Teen's death at health unit could have been prevented, says damning report + the full report

Connor Sparrowhawk

The unit where Connor died

First published in News
Last updated
thisisoxfordshire: Photograph of the Author by , Health reporter, also covering Kidlington. Call me on 01865 425271

THE death of a teenager at a crisis-hit mental health unit could have been prevented, an investigation found.

A report said 15-minute checks on Connor Sparrowhawk, 18, while he was having a bath were unsafe and a result of poor overall care at Slade House, Headington.

He was last seen by staff at 9am on July 4 and was found underwater at 9.15am.

Mr Sparrowhawk, who had learning difficulties, was taken to Oxford’s John Radcliffe Hospital where he died later that day.

A post-mortem examination found he died from drowning likely to have been caused by an epileptic seizure, the NHS has said. An inquest has yet to be held.

The unit and another that comprise Slade House closed to admissions last year after a Care Quality Commission (CQC) inspectors’ report in November raised concerns about staff practices.

Southern Health NHS Foundation Trust yesterday apologised for the failings.

But Mr Sparrowhawk’s mother, Sara Ryan of Wharton Road, Headington, said: “He should never have died and the appalling inadequacy of the care he received should not be possible in the NHS.

“It has been a long and distressing fight to reach this point and get the facts surrounding his death out in the open.

“He was a remarkable young man who was failed by those who should have kept him safe. We miss him beyond words.”

Ms Ryan wrote in her blog at mydaftlife.wordpress.com: “I feel battered, embattled, crushed and physically shrunken.”

Among the 23 findings from the report (which you can read in full below) were:

  • No evidence an epilepsy profile was completed when he was admitted, a “key omission”.
  • Epilepsy not considered part of his risk assessment.
  • No “comprehensive care plan” to manage his epilepsy and “contradictory” care notes.
  • No evidence of how the 15-minute bath observations were agreed and no risk assessment over bathing.
  • No evidence he was observed in the bath every 15 minutes after June 3.
  • No evidence his parents’ “experience and knowledge” was considered.

Its 15 recommendations include a review of epilepsy care, more complete risk assessments, medical reviews for all new admissions and full engagement with families.Mr Sparrowhawk had learning disabilities, autistic traits, epilepsy and suffered seizures, an independent report said.

He was admitted to the seven-bed adult mental health unit on March 19 and enjoyed “long baths”, it said.

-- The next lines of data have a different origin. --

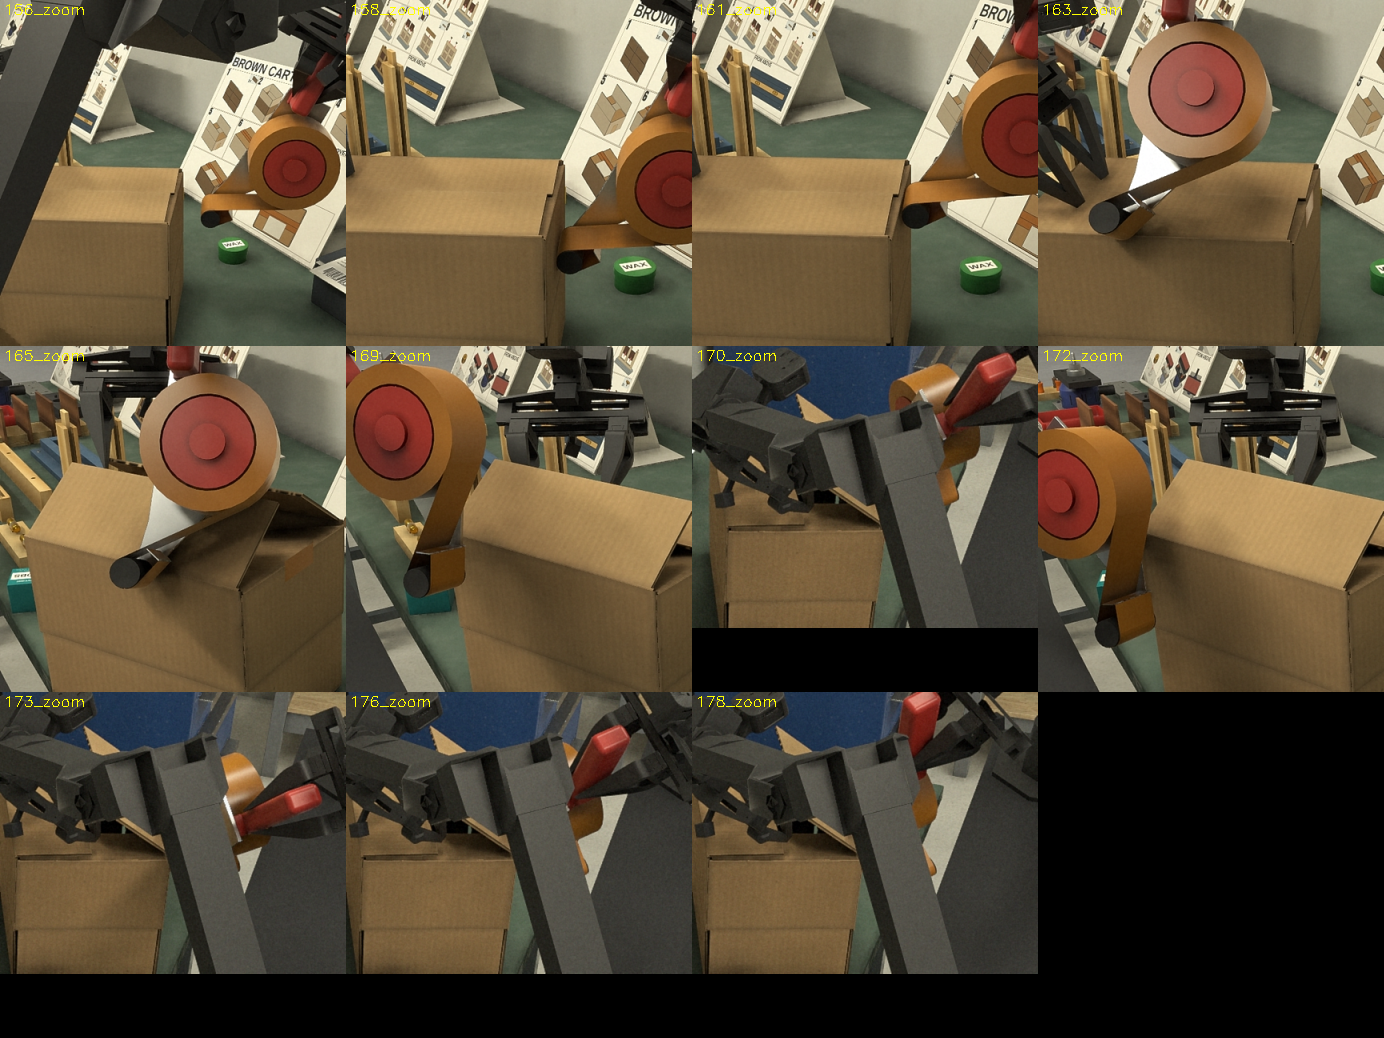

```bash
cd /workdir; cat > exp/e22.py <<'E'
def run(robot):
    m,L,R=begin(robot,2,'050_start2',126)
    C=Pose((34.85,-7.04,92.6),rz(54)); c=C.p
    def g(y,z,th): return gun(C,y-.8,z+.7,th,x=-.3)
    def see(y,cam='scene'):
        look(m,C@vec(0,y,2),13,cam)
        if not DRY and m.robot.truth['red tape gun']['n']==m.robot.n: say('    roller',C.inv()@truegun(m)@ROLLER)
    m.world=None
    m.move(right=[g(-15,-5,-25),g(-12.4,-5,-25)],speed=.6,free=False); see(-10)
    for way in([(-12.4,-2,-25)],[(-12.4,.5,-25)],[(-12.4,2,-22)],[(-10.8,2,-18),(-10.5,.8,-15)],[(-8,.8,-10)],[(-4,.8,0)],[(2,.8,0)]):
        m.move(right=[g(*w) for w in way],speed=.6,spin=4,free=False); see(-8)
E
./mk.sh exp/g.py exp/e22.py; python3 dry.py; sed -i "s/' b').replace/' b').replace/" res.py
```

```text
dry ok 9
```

It said: “The failure of staff at the unit to respond to and appropriately profile and risk assess CS (Mr Sparrowhawk’s) epilepsy led to a series of poor decisions around his care – in particular the agreement to undertake 15-minute observations of his baths. The level of observations in place at bath time was unsafe.”

The report said team-working in the unit and the community learning disability team was “weak” and lacked “effective clinical leadership”.

Oxford East Labour MP Andrew Smith said last night: “The report is a terrible indictment of the failure of Southern Health to provide the care Mr Sparrowhawk should have been entitled to.

“It is awful to think how his death was preventable.”

He said: “It calls into question the fitness of Southern Health to run these services.”

Trust chief executive Katrina Percy said: “I am deeply sorry that Mr Sparrowhawk died whilst in our care and that we failed to undertake the necessary actions required to keep him safe.

“We are wholly committed to learning from this tragedy in order to prevent it from happening again and I would like to apologise unreservedly to Connor’s family.”

Two external leaders are helping build a “new model of care” and training and audits were taking place to make improvements, she said.